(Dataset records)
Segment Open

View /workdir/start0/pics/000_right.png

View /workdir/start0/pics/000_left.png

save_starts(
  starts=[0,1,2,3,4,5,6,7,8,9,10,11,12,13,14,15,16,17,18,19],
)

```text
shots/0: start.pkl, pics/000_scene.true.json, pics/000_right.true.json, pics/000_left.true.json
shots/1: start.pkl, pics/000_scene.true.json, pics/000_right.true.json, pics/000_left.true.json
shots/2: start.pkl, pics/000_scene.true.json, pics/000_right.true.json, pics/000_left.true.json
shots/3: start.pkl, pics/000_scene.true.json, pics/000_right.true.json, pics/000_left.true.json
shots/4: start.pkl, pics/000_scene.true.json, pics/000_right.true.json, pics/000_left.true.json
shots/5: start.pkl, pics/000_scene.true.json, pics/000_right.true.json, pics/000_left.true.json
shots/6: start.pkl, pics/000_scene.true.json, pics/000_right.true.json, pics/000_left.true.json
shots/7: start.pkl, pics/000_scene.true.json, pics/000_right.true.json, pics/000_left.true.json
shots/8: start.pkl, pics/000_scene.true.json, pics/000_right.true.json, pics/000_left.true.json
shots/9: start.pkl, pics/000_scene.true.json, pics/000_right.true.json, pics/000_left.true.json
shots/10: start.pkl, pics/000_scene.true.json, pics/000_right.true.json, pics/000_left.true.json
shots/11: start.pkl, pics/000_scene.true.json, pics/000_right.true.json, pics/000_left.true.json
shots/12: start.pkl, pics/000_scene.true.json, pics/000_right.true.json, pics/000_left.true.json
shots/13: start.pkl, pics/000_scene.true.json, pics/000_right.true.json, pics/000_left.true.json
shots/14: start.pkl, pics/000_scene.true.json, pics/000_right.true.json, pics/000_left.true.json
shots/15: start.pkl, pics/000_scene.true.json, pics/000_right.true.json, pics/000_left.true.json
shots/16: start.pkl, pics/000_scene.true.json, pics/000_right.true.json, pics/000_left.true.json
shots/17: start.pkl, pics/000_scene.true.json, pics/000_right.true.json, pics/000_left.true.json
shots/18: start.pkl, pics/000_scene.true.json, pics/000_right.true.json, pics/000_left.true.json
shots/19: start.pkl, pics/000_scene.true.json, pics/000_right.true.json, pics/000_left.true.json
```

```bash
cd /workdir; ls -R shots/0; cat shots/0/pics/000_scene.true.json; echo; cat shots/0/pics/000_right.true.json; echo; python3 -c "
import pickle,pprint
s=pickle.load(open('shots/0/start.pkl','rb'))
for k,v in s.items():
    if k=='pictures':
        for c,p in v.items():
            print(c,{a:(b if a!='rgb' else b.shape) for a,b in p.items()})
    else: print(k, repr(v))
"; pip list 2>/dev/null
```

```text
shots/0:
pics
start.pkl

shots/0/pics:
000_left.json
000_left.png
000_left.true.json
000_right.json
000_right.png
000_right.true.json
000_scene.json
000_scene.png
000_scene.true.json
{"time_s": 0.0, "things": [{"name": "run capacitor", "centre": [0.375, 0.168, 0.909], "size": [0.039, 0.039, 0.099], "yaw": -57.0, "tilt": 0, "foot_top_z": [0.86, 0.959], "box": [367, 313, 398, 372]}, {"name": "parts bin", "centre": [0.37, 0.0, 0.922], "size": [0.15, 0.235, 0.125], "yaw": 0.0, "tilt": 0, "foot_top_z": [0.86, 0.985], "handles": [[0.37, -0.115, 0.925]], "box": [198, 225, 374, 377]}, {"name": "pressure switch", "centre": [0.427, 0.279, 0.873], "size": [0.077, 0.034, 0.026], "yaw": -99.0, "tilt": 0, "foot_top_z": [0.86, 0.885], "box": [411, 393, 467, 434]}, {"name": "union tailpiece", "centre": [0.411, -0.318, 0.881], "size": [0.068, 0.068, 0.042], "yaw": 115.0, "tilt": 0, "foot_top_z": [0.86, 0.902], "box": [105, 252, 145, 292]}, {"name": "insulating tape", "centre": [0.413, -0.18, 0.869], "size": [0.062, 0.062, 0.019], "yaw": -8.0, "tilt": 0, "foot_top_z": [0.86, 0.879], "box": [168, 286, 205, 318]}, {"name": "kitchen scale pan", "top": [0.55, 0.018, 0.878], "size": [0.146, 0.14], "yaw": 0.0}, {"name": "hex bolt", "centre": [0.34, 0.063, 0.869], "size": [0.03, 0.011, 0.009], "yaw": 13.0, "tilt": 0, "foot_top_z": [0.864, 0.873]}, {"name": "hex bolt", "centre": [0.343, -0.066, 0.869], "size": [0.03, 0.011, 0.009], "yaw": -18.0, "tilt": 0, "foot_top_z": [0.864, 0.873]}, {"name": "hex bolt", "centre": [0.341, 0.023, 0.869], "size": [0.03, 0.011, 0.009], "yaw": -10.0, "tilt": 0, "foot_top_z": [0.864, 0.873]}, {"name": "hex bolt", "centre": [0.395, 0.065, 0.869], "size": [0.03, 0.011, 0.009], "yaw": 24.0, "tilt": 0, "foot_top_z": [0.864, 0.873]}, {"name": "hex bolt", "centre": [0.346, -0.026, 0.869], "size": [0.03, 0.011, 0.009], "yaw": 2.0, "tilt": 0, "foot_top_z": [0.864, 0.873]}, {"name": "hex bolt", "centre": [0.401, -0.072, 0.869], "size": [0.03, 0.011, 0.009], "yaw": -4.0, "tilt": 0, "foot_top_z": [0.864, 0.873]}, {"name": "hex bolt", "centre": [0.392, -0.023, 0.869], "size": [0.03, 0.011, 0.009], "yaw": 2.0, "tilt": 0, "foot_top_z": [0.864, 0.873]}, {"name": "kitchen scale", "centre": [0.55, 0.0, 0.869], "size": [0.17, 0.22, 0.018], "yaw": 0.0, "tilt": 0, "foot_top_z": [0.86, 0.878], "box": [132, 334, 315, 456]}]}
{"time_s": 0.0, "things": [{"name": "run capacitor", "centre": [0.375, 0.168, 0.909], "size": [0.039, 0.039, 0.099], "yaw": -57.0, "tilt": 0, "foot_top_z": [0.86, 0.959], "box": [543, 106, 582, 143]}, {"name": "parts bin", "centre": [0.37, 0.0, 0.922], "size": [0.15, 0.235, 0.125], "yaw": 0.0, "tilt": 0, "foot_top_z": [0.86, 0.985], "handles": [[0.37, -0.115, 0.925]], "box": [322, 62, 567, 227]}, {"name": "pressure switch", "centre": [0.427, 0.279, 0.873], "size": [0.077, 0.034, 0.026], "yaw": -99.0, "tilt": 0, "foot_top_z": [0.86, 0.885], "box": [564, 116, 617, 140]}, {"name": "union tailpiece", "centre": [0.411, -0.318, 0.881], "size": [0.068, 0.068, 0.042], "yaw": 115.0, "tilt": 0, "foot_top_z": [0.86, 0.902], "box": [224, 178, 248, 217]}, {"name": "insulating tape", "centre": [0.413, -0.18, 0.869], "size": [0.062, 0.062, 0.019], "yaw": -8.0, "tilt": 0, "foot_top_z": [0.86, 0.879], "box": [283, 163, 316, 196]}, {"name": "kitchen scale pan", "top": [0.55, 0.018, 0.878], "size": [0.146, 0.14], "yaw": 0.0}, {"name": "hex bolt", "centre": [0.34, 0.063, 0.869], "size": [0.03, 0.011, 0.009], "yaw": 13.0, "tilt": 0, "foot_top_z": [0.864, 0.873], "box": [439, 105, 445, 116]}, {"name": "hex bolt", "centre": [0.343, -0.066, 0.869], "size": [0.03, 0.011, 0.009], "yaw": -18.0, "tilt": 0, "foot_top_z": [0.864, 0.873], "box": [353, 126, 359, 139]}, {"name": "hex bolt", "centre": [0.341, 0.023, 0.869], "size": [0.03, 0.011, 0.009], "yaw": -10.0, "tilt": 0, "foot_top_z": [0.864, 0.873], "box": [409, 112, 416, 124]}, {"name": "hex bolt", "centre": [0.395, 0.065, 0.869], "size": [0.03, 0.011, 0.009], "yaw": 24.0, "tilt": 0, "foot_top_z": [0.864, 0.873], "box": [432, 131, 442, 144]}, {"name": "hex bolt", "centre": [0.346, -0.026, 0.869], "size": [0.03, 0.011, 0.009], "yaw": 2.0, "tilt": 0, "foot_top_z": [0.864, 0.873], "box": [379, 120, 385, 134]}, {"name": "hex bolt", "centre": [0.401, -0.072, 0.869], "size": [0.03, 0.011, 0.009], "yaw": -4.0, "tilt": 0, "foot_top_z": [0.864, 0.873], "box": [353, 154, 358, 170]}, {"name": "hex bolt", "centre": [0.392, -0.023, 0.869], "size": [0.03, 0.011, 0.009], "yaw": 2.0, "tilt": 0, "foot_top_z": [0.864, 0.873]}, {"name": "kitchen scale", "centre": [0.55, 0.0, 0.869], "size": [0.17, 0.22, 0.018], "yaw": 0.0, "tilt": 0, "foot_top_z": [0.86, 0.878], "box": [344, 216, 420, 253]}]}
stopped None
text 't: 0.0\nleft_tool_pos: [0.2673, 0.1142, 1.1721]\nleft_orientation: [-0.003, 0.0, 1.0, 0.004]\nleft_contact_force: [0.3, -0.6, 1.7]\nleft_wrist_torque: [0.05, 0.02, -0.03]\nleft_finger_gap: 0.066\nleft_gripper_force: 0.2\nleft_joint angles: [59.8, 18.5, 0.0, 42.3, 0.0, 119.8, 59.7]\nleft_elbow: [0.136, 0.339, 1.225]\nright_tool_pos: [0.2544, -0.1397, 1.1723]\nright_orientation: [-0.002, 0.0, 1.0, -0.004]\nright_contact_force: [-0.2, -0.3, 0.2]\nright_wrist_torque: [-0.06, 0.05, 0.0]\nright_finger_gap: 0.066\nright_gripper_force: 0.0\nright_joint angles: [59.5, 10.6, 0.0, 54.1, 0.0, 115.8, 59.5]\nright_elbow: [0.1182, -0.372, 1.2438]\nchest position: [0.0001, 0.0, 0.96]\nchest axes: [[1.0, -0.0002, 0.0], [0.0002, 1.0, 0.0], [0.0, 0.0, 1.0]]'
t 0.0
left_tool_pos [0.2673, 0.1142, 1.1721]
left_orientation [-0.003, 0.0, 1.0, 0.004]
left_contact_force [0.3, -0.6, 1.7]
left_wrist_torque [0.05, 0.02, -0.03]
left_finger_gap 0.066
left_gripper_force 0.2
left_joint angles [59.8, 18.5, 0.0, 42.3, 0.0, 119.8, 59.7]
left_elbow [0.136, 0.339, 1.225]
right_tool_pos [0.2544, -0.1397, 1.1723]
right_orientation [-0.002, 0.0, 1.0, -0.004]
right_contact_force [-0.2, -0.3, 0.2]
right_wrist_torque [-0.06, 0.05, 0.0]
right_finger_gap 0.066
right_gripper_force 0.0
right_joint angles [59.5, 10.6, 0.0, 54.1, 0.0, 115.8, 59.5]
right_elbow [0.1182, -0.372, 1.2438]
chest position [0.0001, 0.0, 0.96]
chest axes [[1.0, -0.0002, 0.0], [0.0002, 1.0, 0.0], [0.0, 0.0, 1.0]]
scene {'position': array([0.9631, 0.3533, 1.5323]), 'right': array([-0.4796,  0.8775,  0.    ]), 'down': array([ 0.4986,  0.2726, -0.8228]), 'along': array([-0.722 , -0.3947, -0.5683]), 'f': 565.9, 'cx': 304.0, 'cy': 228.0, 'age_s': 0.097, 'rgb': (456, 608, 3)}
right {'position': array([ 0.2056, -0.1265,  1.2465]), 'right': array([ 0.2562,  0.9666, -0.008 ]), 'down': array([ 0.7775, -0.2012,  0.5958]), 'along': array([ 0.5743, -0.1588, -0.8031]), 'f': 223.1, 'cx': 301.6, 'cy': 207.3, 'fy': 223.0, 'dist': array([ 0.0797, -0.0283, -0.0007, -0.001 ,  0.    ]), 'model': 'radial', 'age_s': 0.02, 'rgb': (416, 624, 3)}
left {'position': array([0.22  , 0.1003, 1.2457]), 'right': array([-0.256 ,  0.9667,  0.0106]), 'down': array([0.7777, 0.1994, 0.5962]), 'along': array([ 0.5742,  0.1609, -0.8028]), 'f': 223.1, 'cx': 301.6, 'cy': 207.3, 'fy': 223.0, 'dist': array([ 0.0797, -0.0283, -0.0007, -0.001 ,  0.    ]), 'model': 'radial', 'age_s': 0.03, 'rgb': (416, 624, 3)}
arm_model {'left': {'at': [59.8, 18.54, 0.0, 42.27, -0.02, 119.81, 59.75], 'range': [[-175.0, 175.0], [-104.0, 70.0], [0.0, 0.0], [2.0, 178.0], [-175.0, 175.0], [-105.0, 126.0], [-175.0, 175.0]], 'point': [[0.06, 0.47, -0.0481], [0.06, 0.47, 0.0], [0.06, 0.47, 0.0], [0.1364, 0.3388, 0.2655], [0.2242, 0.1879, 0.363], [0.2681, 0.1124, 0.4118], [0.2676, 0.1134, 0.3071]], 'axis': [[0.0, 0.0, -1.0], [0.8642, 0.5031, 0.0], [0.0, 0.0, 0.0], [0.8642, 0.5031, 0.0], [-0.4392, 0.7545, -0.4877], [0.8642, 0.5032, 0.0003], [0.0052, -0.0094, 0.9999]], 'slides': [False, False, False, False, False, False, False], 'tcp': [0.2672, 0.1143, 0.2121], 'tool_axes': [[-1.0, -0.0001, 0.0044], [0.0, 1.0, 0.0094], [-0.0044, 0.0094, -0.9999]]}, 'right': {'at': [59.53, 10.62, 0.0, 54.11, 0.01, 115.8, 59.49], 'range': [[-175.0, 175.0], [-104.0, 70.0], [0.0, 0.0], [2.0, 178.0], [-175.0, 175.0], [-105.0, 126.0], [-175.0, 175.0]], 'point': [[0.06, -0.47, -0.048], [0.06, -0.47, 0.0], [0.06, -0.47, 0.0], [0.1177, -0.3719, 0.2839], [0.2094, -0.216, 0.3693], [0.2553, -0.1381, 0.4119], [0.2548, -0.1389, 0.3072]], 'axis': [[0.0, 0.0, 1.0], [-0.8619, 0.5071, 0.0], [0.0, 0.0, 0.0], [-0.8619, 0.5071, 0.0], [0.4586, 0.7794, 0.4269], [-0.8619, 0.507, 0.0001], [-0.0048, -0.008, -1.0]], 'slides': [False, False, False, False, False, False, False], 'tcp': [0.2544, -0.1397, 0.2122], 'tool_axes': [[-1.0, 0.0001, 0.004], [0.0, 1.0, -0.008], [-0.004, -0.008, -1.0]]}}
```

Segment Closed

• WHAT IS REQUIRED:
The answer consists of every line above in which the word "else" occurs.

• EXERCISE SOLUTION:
            print(c,{a:(b if a!='rgb' else b.shape) for a,b in p.items()})
    else: print(k, repr(v))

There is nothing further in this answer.